Clothing advice for women travelling or cycling in Iran

IMG_4046 The Islamic Republic of Iran has several rules about what should be worn by women in the country.

The rules are designed to protect women from men, and to help prevent men from having sinful thoughts when they see the shapely body of a woman.

To this end, women’s clothing should be shapeless and most of the body should be covered. Iranian women in the countryside generally wear a black sheet called a Chador (Farsi for Tent) whenever they are outside the house.

Most younger women wear a headscarf and a shorter more fashionable black top called a ‘Manteau’ which covers their bottom and thighs. Inside the home most people wear ‘western’ clothing although in the countryside the women may well keep their head scarf on while guest men are in the home.

The woman in the Chador is the often shown image of women in Iran, but in the cities this style of dress is fading out fast as young women everywhere push the boundaries of what is allowed, by wearing shirts or stylish dresses over trousers, which are most commonly jeans, and wearing coloured manteaus with belts around their waist, and head scarves with patterned designs of every colour.

IMG_3550.CR2 Heads are still covered but the percentage of hair covered reduces to a token scarf hanging on the back of the head in cities like Tehran or Shiraz and the more affluent areas of most towns and cities in Iran. Women still cover their heads but great pains are taken to have the most fantastic hairstyles showing but still covered in a way that will not get them into trouble.
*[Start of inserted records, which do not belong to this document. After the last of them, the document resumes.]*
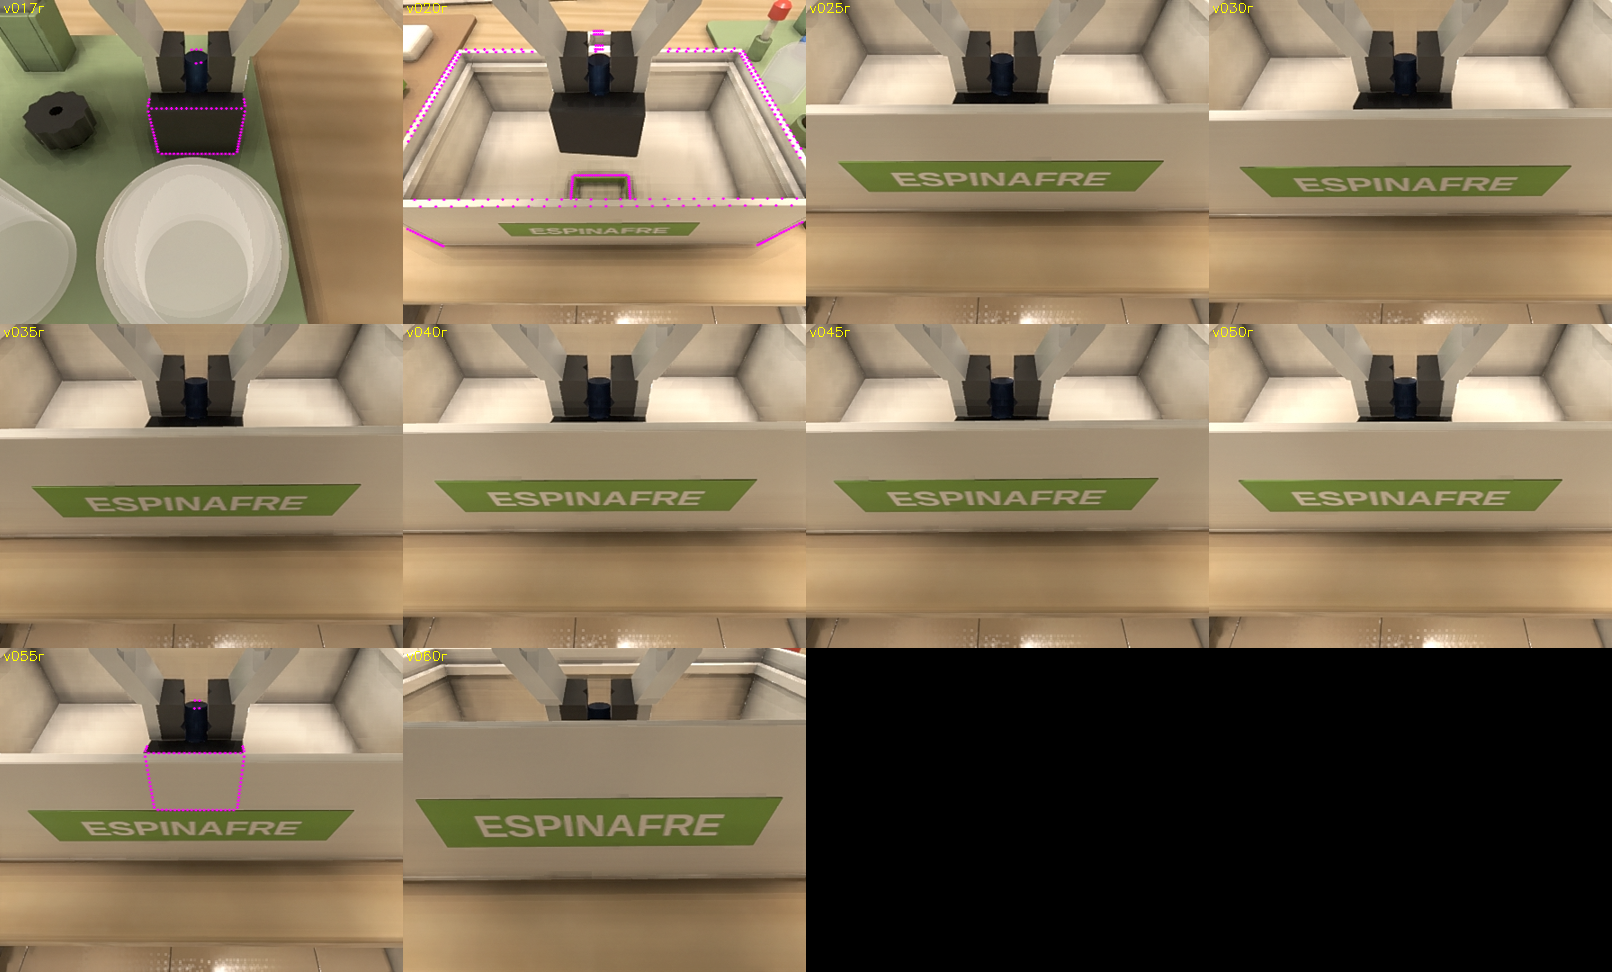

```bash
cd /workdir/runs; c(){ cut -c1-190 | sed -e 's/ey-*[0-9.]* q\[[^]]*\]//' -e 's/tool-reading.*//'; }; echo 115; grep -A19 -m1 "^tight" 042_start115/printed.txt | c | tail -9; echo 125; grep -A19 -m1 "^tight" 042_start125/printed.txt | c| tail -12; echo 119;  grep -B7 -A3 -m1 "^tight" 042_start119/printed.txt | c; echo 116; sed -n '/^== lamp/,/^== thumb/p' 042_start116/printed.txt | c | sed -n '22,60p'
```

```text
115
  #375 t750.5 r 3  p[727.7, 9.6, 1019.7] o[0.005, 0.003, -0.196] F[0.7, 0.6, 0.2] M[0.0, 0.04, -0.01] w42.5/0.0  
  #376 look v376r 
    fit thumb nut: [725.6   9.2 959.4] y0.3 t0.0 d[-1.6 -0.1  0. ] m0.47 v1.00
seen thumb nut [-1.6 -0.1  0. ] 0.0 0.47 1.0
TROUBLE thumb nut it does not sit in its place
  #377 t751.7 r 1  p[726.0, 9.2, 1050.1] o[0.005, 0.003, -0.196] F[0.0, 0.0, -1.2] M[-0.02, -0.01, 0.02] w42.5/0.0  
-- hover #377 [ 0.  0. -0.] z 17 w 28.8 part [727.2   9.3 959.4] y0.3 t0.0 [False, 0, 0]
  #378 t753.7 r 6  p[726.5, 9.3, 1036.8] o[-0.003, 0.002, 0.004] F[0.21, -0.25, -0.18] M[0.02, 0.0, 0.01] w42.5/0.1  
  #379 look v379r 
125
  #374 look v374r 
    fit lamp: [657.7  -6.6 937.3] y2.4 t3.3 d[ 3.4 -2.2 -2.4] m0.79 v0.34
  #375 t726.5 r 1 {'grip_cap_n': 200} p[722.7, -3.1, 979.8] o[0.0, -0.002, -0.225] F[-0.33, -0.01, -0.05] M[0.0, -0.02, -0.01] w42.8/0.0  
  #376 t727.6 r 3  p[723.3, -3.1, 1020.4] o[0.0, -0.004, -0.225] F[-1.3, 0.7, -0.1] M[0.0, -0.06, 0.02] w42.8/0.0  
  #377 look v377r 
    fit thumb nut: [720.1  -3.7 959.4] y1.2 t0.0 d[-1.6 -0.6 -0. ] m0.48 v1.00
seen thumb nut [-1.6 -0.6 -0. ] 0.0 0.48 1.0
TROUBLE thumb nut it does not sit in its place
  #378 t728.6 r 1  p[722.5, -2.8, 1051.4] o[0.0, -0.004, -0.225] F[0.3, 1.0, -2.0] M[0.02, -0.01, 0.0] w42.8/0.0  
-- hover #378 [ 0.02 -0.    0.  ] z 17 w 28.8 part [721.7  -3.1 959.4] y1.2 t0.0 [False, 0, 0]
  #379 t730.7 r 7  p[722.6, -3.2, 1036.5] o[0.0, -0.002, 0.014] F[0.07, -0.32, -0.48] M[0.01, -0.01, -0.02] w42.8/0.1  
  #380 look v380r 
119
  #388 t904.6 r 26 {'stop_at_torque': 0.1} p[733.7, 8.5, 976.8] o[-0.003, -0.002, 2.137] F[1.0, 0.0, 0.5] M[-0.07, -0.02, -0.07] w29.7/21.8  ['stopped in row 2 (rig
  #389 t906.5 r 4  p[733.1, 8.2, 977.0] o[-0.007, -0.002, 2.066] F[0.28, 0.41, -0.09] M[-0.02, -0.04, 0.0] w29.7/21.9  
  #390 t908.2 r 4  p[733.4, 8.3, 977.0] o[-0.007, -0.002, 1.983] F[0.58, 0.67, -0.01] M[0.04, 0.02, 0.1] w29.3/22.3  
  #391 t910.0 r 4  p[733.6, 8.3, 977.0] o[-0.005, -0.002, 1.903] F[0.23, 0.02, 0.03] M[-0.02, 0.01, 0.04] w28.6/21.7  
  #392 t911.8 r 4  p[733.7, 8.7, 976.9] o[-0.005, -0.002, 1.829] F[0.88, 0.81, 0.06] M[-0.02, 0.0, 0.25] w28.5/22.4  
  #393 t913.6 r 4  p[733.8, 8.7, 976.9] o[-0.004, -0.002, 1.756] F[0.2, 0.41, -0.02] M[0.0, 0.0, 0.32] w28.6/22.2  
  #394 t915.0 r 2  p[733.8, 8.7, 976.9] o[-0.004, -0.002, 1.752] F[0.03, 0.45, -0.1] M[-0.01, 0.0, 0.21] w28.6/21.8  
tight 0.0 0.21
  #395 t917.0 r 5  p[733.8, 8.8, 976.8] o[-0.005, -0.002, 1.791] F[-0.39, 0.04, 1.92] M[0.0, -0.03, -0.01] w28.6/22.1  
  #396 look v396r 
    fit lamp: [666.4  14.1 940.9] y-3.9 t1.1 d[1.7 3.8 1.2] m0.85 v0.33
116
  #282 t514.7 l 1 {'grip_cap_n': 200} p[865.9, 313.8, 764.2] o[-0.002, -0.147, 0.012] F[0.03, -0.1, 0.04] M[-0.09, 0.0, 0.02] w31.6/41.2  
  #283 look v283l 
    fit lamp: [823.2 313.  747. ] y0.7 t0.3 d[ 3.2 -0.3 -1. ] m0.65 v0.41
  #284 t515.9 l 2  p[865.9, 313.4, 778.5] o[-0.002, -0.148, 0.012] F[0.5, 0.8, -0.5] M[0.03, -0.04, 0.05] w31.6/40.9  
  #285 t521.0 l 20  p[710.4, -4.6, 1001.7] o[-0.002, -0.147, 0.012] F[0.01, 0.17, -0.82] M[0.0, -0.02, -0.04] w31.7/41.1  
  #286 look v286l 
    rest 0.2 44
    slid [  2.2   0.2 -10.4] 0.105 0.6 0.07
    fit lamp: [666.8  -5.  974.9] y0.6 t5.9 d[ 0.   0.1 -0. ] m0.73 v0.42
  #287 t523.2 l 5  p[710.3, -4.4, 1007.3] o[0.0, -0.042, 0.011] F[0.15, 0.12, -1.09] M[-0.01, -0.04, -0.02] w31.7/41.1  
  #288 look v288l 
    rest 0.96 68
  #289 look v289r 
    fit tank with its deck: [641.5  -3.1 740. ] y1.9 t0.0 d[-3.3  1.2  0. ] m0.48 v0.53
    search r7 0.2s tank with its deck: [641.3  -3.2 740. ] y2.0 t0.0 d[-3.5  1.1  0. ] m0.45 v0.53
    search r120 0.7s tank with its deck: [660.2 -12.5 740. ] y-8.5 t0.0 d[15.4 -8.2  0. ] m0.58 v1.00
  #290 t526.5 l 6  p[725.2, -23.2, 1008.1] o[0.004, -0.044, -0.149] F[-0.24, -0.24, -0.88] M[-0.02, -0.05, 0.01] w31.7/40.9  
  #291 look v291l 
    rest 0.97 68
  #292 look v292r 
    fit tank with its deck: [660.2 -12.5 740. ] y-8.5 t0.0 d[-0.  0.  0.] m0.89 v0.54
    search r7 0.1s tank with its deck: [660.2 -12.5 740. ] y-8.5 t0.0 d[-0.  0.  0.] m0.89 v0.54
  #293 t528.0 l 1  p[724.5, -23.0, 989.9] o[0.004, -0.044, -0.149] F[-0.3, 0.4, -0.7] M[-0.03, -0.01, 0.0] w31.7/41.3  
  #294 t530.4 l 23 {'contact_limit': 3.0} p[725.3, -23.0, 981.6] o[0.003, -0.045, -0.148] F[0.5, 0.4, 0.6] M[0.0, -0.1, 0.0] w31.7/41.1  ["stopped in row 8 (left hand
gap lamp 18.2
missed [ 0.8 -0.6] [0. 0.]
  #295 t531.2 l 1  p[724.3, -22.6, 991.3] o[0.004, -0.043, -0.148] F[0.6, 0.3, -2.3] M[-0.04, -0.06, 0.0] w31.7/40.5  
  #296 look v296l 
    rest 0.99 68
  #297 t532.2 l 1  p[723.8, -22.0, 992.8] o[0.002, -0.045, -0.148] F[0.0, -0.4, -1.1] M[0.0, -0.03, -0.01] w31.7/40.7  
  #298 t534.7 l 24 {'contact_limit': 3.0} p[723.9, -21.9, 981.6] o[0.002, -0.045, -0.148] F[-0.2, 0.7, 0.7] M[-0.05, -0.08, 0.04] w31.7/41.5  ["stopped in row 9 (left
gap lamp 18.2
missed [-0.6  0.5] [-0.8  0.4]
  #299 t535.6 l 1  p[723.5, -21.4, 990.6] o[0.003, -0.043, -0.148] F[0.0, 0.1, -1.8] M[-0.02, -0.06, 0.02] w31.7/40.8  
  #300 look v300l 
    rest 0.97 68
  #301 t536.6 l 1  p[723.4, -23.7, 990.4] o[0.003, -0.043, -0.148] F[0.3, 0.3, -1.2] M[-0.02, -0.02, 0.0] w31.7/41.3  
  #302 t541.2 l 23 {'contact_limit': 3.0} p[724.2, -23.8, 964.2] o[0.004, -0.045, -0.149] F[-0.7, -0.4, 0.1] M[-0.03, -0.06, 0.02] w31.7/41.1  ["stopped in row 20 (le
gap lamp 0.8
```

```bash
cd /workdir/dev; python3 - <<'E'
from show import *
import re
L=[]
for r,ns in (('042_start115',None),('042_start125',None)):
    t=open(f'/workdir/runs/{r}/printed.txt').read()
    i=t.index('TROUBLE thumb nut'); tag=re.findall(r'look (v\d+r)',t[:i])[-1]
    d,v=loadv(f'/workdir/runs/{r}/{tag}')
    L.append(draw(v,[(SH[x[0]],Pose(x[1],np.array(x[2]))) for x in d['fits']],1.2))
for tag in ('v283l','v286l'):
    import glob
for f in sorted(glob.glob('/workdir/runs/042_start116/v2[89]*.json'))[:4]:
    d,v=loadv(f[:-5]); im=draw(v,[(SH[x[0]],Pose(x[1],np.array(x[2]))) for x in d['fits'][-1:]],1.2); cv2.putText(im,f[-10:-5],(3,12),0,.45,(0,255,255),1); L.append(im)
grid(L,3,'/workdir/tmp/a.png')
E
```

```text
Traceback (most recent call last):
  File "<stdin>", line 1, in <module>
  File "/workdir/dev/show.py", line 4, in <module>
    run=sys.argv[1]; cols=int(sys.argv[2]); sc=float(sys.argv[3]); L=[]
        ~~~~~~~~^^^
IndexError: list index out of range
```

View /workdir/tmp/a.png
Tourists are given a lot more leeway and to be honest most tourists just wear trousers, shirt and a head scarf so that they are still respecting the local rules.

It is easy to buy a manteau and many of them are made of light material and look really good.


We saw women with maybe 10% of the hair covered, half length sleeves and 3/4 length trousers, and many young couples holding hands as they walked down the street in Shiraz. We met one Irani woman who posed as a tourist in Yazd so that she could wear a shirt rather than a manteau. She said it was great but she still felt like she was taking a risk.

In the religious cities such as Esfahan, Mashhad and Qom, clothing is a bit more conservative in some areas, although if you Couch Surf, most people live in areas where clothing is indistinguishable from Tehran and Shiraz.

Some advice from Isabelle for cycling / travelling:

Iran - Isabelle Passport PhotoA black manteau is ridiculously hot in sunny weather and it is also difficult to organise yourself as the temperature changes throughout the day. On hot days it’s impossible to remove a lower layer so most Irani women just have to suffer if a restaurant is too hot.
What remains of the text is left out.